Artık titres'ün Fransızca içindeki anlamı hakkında daha fazla bilgi sahibi olduğunuza göre, seçilen örnekler aracılığıyla bunların nasıl kullanılacağını ve nasıl yapılacağını öğrenebilirsiniz. onları okuyun. Ve önerdiğimiz ilgili kelimeleri öğrenmeyi unutmayın. Web sitemiz sürekli olarak yeni kelimeler ve yeni örneklerle güncellenmektedir, böylece bilmediğiniz diğer kelimelerin anlamlarını Fransızca içinde arayabilirsiniz.

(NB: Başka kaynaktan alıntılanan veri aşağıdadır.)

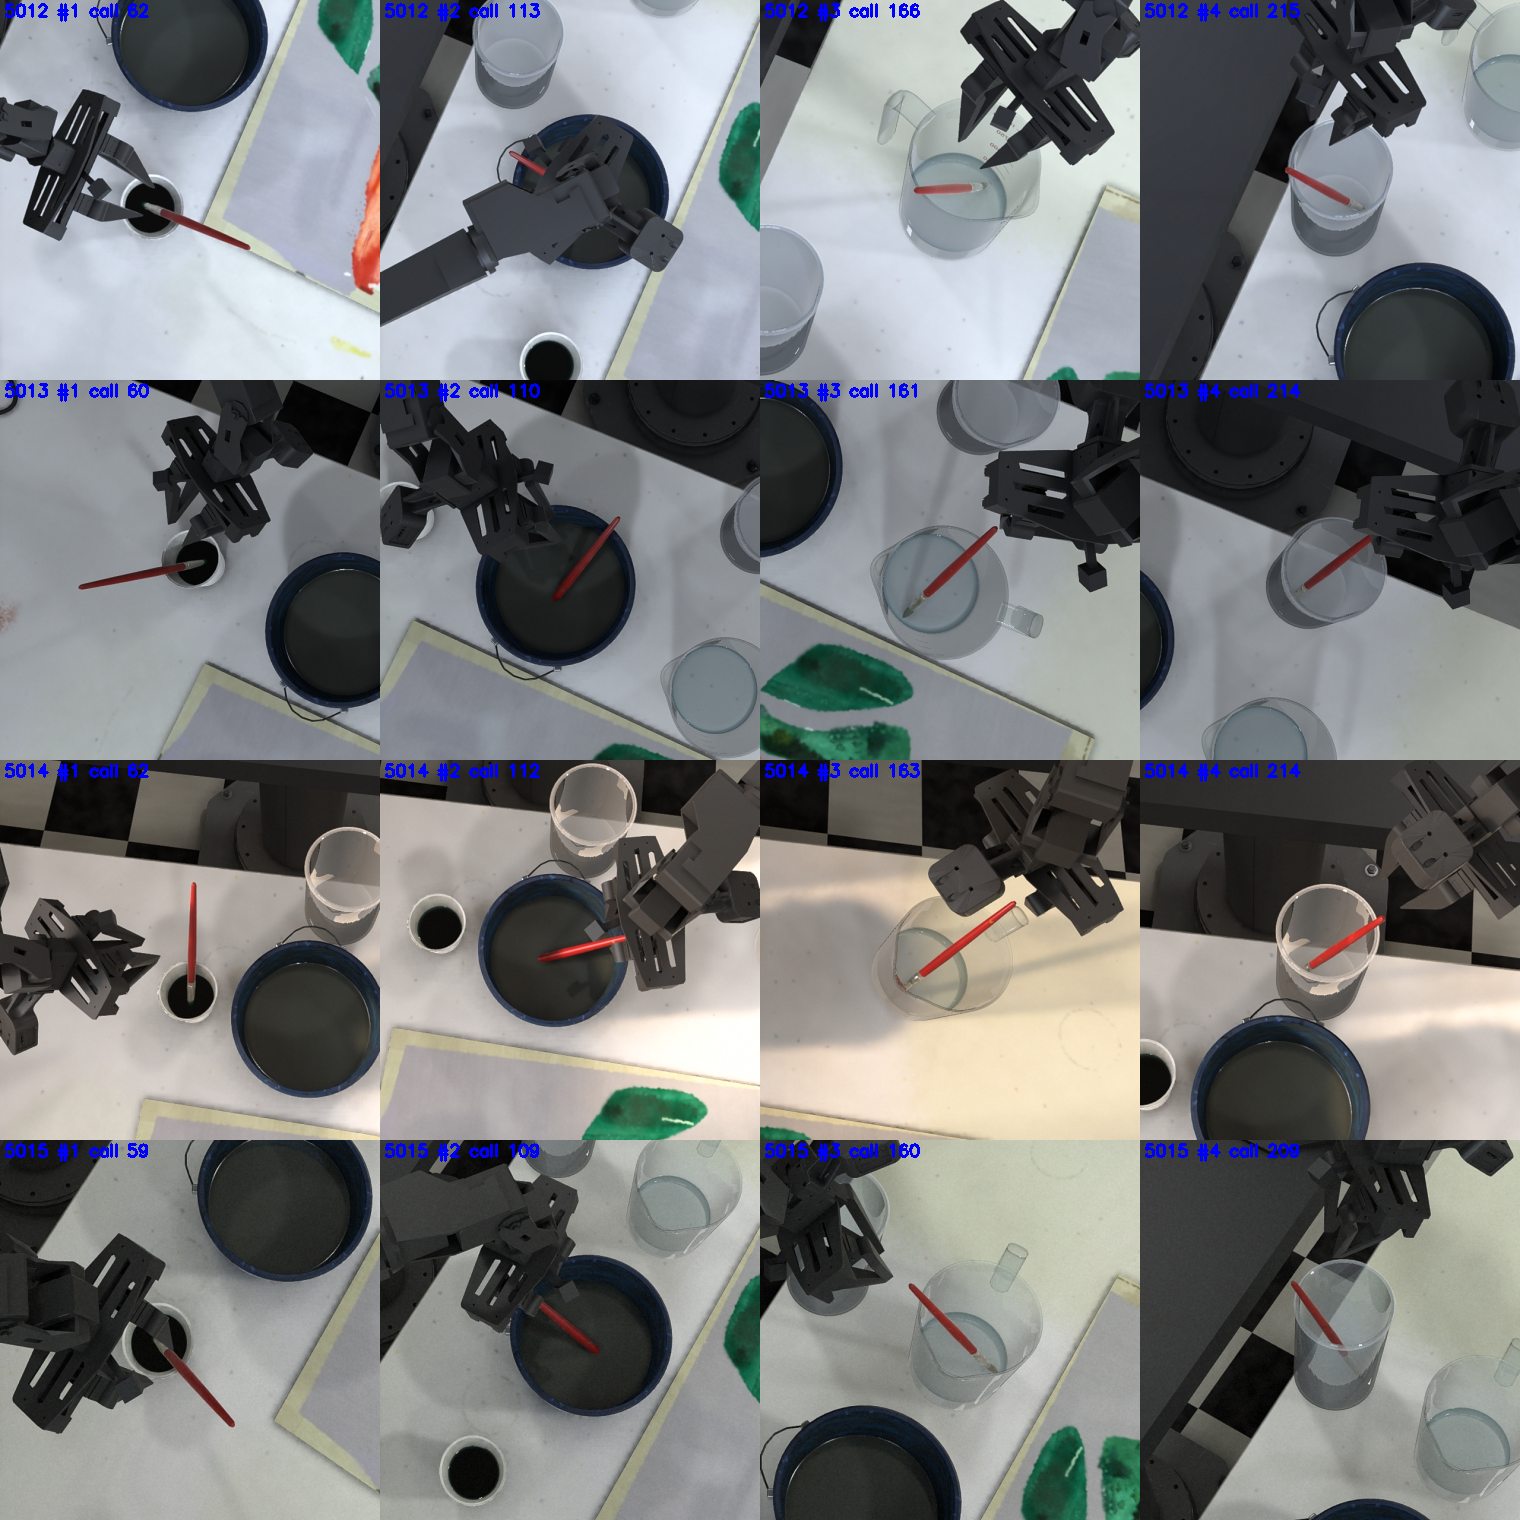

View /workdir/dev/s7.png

Fransızca hakkında bilginiz var mı

Fransızca (le français) bir Roman dilidir. İtalyanca, Portekizce ve İspanyolca gibi, bir zamanlar Roma İmparatorluğu'nda kullanılan popüler Latince'den gelir. Fransızca konuşan bir kişi veya ülke "Francophone" olarak adlandırılabilir. Fransızca 29 ülkede resmi dildir. Fransızca, Avrupa Birliği'nde en çok konuşulan dördüncü ana dildir. Fransızca, İngilizce ve Almanca'dan sonra AB'de üçüncü sırada yer alır ve İngilizce'den sonra en yaygın olarak öğretilen ikinci dildir. Dünyanın Fransızca konuşan nüfusunun çoğunluğu, birinci veya ikinci dil olarak Fransızca konuşabilen 34 ülke ve bölgeden yaklaşık 141 milyon Afrikalı ile Afrika'da yaşıyor. Fransızca, Kanada'da İngilizce'den sonra en çok konuşulan ikinci dildir ve her ikisi de federal düzeyde resmi dildir. 9,5 milyon kişinin veya %29'unun birinci dili ve 2,07 milyon kişinin veya tüm Kanada nüfusunun %6'sının ikinci dilidir. Diğer kıtaların aksine, Fransızcanın Asya'da popülaritesi yoktur. Şu anda, Asya'daki hiçbir ülke Fransızca'yı resmi dil olarak tanımıyor.